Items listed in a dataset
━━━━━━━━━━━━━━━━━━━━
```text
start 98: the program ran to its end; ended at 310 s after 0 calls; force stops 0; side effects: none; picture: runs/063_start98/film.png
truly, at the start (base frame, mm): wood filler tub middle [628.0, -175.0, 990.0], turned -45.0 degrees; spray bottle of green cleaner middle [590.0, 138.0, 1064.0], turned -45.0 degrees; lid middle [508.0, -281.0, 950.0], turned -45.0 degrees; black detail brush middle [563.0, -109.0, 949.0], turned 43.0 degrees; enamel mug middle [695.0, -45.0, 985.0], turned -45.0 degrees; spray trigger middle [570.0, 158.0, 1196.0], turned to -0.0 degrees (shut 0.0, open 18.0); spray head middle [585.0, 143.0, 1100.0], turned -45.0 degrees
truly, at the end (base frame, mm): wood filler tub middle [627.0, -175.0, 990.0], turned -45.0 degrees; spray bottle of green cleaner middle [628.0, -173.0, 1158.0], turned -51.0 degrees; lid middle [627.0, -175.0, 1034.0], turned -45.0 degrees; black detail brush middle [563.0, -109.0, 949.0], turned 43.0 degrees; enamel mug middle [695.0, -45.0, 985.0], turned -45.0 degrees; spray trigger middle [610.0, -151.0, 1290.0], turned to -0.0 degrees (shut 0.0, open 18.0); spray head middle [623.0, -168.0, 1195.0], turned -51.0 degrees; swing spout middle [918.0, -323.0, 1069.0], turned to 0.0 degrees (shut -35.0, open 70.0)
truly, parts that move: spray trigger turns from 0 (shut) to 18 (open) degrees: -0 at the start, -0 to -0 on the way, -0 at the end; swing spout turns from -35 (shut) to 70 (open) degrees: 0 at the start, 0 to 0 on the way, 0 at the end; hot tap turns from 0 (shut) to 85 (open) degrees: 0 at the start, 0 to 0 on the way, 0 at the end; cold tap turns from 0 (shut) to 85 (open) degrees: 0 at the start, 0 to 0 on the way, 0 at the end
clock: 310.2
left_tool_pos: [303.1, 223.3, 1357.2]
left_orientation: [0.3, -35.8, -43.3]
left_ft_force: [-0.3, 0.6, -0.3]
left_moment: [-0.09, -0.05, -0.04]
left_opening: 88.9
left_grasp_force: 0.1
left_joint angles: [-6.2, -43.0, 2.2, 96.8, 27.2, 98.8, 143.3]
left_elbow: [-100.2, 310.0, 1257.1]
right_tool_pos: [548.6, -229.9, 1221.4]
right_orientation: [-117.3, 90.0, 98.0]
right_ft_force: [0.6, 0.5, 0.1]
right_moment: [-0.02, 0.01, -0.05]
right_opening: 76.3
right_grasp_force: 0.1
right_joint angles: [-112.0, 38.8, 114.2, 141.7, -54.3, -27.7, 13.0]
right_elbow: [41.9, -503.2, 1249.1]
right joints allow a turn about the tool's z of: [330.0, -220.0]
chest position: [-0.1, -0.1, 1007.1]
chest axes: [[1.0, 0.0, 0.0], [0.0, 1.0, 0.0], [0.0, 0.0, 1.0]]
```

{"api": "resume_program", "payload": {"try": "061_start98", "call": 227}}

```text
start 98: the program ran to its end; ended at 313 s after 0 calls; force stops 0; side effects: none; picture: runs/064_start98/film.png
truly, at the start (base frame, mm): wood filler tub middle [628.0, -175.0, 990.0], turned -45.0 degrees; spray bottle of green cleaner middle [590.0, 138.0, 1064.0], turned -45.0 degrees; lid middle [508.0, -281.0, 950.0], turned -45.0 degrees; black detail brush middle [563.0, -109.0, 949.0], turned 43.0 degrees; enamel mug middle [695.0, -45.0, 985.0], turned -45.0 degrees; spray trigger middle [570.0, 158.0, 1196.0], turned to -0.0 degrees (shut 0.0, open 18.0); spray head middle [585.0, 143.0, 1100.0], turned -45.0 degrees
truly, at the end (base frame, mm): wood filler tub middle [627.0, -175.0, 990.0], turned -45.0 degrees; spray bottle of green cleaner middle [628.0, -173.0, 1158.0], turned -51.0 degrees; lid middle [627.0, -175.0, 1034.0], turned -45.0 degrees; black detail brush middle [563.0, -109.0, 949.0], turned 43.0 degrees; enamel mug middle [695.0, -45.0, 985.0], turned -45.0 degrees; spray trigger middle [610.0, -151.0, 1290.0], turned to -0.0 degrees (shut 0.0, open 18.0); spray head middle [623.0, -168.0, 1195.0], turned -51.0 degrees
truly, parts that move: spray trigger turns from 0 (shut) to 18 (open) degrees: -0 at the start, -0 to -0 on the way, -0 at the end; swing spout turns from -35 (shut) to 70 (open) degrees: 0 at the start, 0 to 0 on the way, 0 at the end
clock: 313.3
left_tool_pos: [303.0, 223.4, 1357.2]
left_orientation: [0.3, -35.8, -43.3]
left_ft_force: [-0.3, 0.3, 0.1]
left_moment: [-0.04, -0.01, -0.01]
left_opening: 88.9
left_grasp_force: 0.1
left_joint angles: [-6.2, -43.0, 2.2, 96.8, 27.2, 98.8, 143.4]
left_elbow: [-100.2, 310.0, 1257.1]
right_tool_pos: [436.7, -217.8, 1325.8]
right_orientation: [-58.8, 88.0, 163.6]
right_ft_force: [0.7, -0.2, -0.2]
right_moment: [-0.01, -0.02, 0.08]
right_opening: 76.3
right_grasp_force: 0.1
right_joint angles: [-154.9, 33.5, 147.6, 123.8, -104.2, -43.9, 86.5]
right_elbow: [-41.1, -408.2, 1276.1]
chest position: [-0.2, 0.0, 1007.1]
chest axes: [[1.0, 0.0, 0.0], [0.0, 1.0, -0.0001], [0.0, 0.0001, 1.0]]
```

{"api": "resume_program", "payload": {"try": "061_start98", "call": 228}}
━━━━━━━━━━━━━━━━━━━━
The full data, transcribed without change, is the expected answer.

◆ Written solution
```text
start 98: the program ran to its end; ended at 310 s after 0 calls; force stops 0; side effects: none; picture: runs/063_start98/film.png
truly, at the start (base frame, mm): wood filler tub middle [628.0, -175.0, 990.0], turned -45.0 degrees; spray bottle of green cleaner middle [590.0, 138.0, 1064.0], turned -45.0 degrees; lid middle [508.0, -281.0, 950.0], turned -45.0 degrees; black detail brush middle [563.0, -109.0, 949.0], turned 43.0 degrees; enamel mug middle [695.0, -45.0, 985.0], turned -45.0 degrees; spray trigger middle [570.0, 158.0, 1196.0], turned to -0.0 degrees (shut 0.0, open 18.0); spray head middle [585.0, 143.0, 1100.0], turned -45.0 degrees
truly, at the end (base frame, mm): wood filler tub middle [627.0, -175.0, 990.0], turned -45.0 degrees; spray bottle of green cleaner middle [628.0, -173.0, 1158.0], turned -51.0 degrees; lid middle [627.0, -175.0, 1034.0], turned -45.0 degrees; black detail brush middle [563.0, -109.0, 949.0], turned 43.0 degrees; enamel mug middle [695.0, -45.0, 985.0], turned -45.0 degrees; spray trigger middle [610.0, -151.0, 1290.0], turned to -0.0 degrees (shut 0.0, open 18.0); spray head middle [623.0, -168.0, 1195.0], turned -51.0 degrees; swing spout middle [918.0, -323.0, 1069.0], turned to 0.0 degrees (shut -35.0, open 70.0)
truly, parts that move: spray trigger turns from 0 (shut) to 18 (open) degrees: -0 at the start, -0 to -0 on the way, -0 at the end; swing spout turns from -35 (shut) to 70 (open) degrees: 0 at the start, 0 to 0 on the way, 0 at the end; hot tap turns from 0 (shut) to 85 (open) degrees: 0 at the start, 0 to 0 on the way, 0 at the end; cold tap turns from 0 (shut) to 85 (open) degrees: 0 at the start, 0 to 0 on the way, 0 at the end
clock: 310.2
left_tool_pos: [303.1, 223.3, 1357.2]
left_orientation: [0.3, -35.8, -43.3]
left_ft_force: [-0.3, 0.6, -0.3]
left_moment: [-0.09, -0.05, -0.04]
left_opening: 88.9
left_grasp_force: 0.1
left_joint angles: [-6.2, -43.0, 2.2, 96.8, 27.2, 98.8, 143.3]
left_elbow: [-100.2, 310.0, 1257.1]
right_tool_pos: [548.6, -229.9, 1221.4]
right_orientation: [-117.3, 90.0, 98.0]
right_ft_force: [0.6, 0.5, 0.1]
right_moment: [-0.02, 0.01, -0.05]
right_opening: 76.3
right_grasp_force: 0.1
right_joint angles: [-112.0, 38.8, 114.2, 141.7, -54.3, -27.7, 13.0]
right_elbow: [41.9, -503.2, 1249.1]
right joints allow a turn about the tool's z of: [330.0, -220.0]
chest position: [-0.1, -0.1, 1007.1]
chest axes: [[1.0, 0.0, 0.0], [0.0, 1.0, 0.0], [0.0, 0.0, 1.0]]
```

{"api": "resume_program", "payload": {"try": "061_start98", "call": 227}}

```text
start 98: the program ran to its end; ended at 313 s after 0 calls; force stops 0; side effects: none; picture: runs/064_start98/film.png
truly, at the start (base frame, mm): wood filler tub middle [628.0, -175.0, 990.0], turned -45.0 degrees; spray bottle of green cleaner middle [590.0, 138.0, 1064.0], turned -45.0 degrees; lid middle [508.0, -281.0, 950.0], turned -45.0 degrees; black detail brush middle [563.0, -109.0, 949.0], turned 43.0 degrees; enamel mug middle [695.0, -45.0, 985.0], turned -45.0 degrees; spray trigger middle [570.0, 158.0, 1196.0], turned to -0.0 degrees (shut 0.0, open 18.0); spray head middle [585.0, 143.0, 1100.0], turned -45.0 degrees
truly, at the end (base frame, mm): wood filler tub middle [627.0, -175.0, 990.0], turned -45.0 degrees; spray bottle of green cleaner middle [628.0, -173.0, 1158.0], turned -51.0 degrees; lid middle [627.0, -175.0, 1034.0], turned -45.0 degrees; black detail brush middle [563.0, -109.0, 949.0], turned 43.0 degrees; enamel mug middle [695.0, -45.0, 985.0], turned -45.0 degrees; spray trigger middle [610.0, -151.0, 1290.0], turned to -0.0 degrees (shut 0.0, open 18.0); spray head middle [623.0, -168.0, 1195.0], turned -51.0 degrees
truly, parts that move: spray trigger turns from 0 (shut) to 18 (open) degrees: -0 at the start, -0 to -0 on the way, -0 at the end; swing spout turns from -35 (shut) to 70 (open) degrees: 0 at the start, 0 to 0 on the way, 0 at the end
clock: 313.3
left_tool_pos: [303.0, 223.4, 1357.2]
left_orientation: [0.3, -35.8, -43.3]
left_ft_force: [-0.3, 0.3, 0.1]
left_moment: [-0.04, -0.01, -0.01]
left_opening: 88.9
left_grasp_force: 0.1
left_joint angles: [-6.2, -43.0, 2.2, 96.8, 27.2, 98.8, 143.4]
left_elbow: [-100.2, 310.0, 1257.1]
right_tool_pos: [436.7, -217.8, 1325.8]
right_orientation: [-58.8, 88.0, 163.6]
right_ft_force: [0.7, -0.2, -0.2]
right_moment: [-0.01, -0.02, 0.08]
right_opening: 76.3
right_grasp_force: 0.1
right_joint angles: [-154.9, 33.5, 147.6, 123.8, -104.2, -43.9, 86.5]
right_elbow: [-41.1, -408.2, 1276.1]
chest position: [-0.2, 0.0, 1007.1]
chest axes: [[1.0, 0.0, 0.0], [0.0, 1.0, -0.0001], [0.0, 0.0001, 1.0]]
```

{"api": "resume_program", "payload": {"try": "061_start98", "call": 228}}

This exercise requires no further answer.